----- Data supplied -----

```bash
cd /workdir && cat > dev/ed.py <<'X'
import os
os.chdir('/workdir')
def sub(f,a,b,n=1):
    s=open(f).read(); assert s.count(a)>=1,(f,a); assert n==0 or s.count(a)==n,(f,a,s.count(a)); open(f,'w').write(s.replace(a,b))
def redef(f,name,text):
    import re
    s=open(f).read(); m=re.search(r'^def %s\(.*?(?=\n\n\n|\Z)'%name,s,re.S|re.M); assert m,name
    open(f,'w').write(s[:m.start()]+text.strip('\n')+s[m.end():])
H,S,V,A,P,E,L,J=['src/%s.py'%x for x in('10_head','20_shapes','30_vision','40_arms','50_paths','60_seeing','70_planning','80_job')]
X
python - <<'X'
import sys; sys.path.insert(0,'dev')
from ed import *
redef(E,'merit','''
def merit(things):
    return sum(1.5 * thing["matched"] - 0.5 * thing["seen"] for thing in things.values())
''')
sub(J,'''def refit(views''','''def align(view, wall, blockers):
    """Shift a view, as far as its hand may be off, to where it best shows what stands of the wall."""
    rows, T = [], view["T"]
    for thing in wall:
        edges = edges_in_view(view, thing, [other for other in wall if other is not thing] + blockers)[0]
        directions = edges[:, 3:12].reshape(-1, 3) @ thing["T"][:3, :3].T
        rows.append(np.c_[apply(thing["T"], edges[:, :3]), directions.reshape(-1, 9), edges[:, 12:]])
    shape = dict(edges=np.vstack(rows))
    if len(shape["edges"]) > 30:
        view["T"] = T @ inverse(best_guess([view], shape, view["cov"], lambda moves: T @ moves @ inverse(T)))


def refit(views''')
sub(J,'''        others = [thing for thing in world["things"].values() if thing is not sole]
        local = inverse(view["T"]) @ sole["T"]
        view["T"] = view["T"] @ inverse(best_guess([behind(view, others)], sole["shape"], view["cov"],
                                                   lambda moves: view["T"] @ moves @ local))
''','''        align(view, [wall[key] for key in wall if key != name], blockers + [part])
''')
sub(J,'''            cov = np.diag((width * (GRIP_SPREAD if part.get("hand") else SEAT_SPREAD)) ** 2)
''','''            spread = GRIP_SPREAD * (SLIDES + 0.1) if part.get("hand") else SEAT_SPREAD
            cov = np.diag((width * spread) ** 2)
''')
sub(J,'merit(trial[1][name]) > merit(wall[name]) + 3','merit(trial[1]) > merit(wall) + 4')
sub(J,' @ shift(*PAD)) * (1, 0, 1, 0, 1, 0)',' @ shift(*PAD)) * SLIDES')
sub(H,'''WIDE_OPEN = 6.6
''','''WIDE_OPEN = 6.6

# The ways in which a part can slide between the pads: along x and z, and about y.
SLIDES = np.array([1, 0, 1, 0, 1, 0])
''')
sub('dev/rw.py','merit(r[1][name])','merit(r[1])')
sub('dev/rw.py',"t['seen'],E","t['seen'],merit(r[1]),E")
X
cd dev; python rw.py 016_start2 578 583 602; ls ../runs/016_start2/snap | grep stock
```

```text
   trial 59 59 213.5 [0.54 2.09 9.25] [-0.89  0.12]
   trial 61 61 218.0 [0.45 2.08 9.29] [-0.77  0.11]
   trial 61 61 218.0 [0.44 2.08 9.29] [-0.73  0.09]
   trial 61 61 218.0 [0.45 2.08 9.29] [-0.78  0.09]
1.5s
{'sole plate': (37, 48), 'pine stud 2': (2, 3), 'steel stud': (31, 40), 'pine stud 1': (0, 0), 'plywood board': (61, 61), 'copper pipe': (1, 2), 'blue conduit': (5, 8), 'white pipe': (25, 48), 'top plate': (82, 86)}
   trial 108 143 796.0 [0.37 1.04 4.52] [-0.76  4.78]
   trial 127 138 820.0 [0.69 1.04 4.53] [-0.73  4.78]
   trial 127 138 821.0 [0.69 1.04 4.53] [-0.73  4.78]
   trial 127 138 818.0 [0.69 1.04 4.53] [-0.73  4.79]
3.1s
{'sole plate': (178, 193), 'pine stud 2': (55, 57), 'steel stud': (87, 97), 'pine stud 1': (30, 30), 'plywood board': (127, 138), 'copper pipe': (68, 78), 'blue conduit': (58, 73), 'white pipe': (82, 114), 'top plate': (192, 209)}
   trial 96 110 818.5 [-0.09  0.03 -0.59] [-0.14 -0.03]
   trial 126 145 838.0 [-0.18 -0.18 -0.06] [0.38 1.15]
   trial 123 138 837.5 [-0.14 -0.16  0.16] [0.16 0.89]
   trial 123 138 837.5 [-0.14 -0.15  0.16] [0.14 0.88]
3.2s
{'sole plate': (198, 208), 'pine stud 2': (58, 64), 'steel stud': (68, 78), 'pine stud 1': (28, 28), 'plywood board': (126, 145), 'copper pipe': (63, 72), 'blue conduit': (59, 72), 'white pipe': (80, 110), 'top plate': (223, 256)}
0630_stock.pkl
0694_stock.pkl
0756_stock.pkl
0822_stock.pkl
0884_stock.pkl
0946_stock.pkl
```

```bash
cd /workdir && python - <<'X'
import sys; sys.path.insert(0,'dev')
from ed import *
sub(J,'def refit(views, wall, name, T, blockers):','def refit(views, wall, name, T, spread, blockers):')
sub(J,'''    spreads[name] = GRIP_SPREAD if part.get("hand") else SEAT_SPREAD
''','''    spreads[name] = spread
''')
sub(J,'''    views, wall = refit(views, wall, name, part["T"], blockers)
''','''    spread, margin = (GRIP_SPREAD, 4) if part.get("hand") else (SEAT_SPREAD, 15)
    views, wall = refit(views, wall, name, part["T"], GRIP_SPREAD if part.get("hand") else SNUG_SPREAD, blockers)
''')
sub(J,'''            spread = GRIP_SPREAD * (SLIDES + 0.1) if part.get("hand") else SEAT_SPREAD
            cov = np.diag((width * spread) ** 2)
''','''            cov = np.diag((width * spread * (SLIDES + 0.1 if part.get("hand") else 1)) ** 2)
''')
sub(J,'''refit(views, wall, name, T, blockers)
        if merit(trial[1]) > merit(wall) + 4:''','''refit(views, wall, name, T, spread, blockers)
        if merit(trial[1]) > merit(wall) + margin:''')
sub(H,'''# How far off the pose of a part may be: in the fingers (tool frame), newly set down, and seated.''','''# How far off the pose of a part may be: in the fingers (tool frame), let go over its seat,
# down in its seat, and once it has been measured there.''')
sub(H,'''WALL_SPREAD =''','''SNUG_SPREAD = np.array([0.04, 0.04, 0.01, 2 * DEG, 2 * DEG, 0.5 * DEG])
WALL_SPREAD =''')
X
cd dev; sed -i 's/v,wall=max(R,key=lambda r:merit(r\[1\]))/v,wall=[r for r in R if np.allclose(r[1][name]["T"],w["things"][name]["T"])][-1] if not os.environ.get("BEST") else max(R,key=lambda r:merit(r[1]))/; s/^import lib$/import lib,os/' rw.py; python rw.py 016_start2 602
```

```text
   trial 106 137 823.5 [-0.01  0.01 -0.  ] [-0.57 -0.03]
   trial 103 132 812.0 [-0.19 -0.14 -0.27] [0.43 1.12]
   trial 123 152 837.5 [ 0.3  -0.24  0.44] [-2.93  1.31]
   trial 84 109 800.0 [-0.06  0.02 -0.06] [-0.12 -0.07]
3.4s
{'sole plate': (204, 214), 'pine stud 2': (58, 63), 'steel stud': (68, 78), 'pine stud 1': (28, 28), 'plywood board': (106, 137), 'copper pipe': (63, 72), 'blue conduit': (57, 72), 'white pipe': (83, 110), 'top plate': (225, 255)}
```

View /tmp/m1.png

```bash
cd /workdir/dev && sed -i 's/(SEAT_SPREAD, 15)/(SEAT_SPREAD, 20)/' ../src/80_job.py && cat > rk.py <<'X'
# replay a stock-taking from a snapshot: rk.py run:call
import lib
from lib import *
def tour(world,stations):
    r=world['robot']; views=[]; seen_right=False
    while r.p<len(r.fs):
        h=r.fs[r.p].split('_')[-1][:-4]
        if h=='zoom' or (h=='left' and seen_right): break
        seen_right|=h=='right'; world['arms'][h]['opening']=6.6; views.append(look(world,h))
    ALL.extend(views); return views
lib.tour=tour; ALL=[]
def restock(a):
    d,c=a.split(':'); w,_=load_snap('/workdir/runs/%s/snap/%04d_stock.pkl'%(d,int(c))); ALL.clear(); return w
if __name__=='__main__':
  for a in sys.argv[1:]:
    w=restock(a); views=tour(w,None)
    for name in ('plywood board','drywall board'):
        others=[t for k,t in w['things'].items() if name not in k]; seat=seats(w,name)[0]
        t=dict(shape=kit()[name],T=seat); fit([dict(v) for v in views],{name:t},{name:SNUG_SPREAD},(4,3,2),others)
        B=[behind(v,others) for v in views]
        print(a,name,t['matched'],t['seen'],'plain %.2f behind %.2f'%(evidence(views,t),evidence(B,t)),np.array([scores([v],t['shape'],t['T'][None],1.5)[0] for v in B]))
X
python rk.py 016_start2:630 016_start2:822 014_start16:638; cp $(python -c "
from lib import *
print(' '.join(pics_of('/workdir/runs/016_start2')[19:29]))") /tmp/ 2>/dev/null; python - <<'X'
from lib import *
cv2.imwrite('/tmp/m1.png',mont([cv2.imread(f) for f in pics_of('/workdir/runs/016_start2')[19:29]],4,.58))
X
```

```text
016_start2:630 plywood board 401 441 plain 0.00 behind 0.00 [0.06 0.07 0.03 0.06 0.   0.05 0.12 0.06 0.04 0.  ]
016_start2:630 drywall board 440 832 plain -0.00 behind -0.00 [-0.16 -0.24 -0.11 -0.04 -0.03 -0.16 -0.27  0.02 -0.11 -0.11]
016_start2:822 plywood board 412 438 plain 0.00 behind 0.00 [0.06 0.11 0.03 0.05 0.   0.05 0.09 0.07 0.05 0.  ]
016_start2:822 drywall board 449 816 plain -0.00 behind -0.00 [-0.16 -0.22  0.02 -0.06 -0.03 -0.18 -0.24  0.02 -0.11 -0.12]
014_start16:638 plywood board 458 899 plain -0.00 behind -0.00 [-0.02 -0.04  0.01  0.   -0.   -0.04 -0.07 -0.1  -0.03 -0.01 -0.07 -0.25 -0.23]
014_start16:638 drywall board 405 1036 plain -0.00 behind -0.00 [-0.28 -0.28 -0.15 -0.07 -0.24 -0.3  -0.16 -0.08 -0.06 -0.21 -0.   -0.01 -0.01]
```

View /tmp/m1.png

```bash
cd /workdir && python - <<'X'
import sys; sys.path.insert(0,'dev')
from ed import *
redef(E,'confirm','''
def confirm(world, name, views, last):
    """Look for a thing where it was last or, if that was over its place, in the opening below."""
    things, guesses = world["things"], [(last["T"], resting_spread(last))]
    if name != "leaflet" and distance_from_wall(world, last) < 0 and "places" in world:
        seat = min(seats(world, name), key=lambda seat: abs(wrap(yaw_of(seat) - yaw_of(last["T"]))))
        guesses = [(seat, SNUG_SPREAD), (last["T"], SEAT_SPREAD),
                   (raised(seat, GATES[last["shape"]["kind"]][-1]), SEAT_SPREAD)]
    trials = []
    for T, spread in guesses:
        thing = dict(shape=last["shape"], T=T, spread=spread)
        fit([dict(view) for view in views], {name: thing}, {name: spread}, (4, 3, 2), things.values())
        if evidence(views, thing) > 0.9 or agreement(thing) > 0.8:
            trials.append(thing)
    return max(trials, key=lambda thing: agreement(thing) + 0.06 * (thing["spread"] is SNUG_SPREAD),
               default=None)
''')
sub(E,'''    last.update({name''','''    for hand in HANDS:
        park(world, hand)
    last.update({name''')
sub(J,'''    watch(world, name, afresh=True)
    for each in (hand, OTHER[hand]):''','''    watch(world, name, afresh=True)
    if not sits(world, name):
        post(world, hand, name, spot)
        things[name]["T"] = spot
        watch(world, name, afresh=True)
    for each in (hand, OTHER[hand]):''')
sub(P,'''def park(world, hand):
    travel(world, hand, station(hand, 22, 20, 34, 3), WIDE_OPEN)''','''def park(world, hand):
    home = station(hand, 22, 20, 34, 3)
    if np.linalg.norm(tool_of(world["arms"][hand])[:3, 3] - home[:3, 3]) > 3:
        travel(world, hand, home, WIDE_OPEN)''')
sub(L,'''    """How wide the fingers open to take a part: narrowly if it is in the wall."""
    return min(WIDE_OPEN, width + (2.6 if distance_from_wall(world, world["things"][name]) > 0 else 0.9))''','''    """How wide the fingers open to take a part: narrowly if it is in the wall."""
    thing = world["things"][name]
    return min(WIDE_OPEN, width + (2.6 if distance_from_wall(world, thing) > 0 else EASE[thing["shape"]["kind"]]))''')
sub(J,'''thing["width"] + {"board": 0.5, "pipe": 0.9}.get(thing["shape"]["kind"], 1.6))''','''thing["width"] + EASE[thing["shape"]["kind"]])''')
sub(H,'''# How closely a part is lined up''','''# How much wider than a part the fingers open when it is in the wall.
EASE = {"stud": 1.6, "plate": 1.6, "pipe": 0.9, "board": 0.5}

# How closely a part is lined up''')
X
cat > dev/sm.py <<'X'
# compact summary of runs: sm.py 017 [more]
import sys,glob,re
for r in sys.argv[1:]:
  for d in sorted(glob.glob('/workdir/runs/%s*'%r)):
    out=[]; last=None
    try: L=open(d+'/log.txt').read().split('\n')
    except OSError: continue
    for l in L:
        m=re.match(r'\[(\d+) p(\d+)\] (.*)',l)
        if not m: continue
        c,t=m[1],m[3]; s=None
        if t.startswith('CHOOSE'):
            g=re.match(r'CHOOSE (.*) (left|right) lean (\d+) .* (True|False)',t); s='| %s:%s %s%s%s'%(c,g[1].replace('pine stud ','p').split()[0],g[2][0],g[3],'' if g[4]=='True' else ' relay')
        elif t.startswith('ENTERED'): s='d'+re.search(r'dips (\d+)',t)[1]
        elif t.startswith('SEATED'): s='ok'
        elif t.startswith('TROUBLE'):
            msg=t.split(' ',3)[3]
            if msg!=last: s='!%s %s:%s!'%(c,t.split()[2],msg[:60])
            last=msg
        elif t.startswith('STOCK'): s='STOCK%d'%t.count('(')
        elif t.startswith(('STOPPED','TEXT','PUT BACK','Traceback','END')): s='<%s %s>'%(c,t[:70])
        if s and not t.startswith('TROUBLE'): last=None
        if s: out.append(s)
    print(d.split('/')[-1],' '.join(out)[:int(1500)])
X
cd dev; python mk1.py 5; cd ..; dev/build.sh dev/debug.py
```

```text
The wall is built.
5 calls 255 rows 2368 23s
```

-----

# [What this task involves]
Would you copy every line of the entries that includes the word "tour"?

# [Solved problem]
def tour(world,stations):
lib.tour=tour; ALL=[]
    w=restock(a); views=tour(w,None)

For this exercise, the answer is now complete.